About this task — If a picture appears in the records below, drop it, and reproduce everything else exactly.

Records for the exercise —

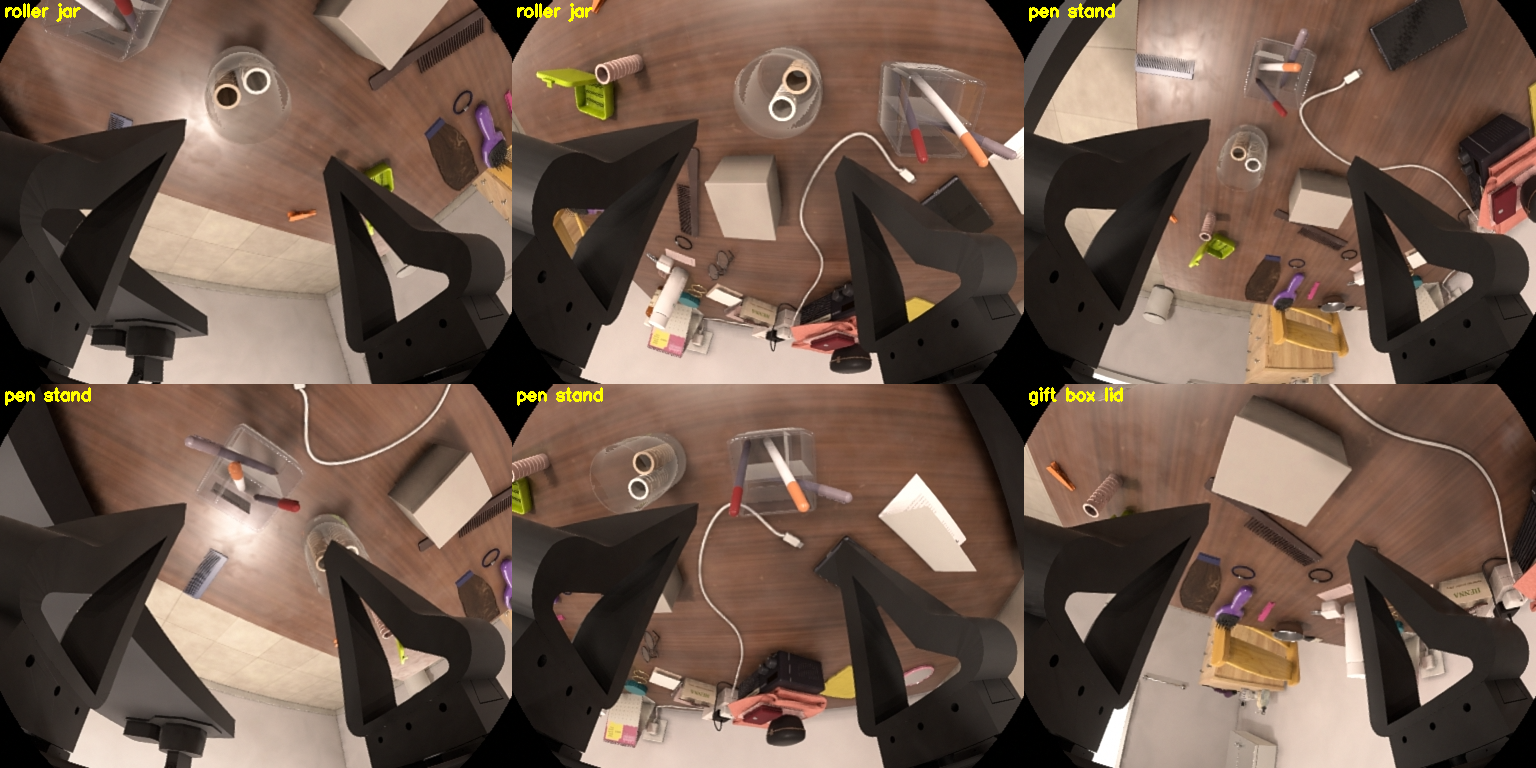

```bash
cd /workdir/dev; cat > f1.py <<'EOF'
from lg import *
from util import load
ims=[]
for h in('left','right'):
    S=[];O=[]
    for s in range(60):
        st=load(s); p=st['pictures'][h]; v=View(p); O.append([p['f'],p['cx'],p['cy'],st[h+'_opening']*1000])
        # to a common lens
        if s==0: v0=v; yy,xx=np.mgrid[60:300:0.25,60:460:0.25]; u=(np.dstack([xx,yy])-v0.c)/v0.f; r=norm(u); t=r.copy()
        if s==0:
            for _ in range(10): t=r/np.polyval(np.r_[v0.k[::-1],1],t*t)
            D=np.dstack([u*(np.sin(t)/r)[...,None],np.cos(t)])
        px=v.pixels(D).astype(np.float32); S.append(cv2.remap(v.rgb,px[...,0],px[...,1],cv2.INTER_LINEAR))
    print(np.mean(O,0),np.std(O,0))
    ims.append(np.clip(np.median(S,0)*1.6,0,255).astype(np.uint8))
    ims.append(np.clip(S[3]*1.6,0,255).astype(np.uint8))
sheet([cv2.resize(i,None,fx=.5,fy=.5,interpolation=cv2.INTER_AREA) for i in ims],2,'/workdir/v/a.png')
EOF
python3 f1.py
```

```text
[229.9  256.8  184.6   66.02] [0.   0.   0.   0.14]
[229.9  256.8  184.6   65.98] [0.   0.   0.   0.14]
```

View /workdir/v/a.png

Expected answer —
```bash
cd /workdir/dev; cat > f1.py <<'EOF'
from lg import *
from util import load
ims=[]
for h in('left','right'):
    S=[];O=[]
    for s in range(60):
        st=load(s); p=st['pictures'][h]; v=View(p); O.append([p['f'],p['cx'],p['cy'],st[h+'_opening']*1000])
        # to a common lens
        if s==0: v0=v; yy,xx=np.mgrid[60:300:0.25,60:460:0.25]; u=(np.dstack([xx,yy])-v0.c)/v0.f; r=norm(u); t=r.copy()
        if s==0:
            for _ in range(10): t=r/np.polyval(np.r_[v0.k[::-1],1],t*t)
            D=np.dstack([u*(np.sin(t)/r)[...,None],np.cos(t)])
        px=v.pixels(D).astype(np.float32); S.append(cv2.remap(v.rgb,px[...,0],px[...,1],cv2.INTER_LINEAR))
    print(np.mean(O,0),np.std(O,0))
    ims.append(np.clip(np.median(S,0)*1.6,0,255).astype(np.uint8))
    ims.append(np.clip(S[3]*1.6,0,255).astype(np.uint8))
sheet([cv2.resize(i,None,fx=.5,fy=.5,interpolation=cv2.INTER_AREA) for i in ims],2,'/workdir/v/a.png')
EOF
python3 f1.py
```

```text
[229.9  256.8  184.6   66.02] [0.   0.   0.   0.14]
[229.9  256.8  184.6   65.98] [0.   0.   0.   0.14]
```

View /workdir/v/a.png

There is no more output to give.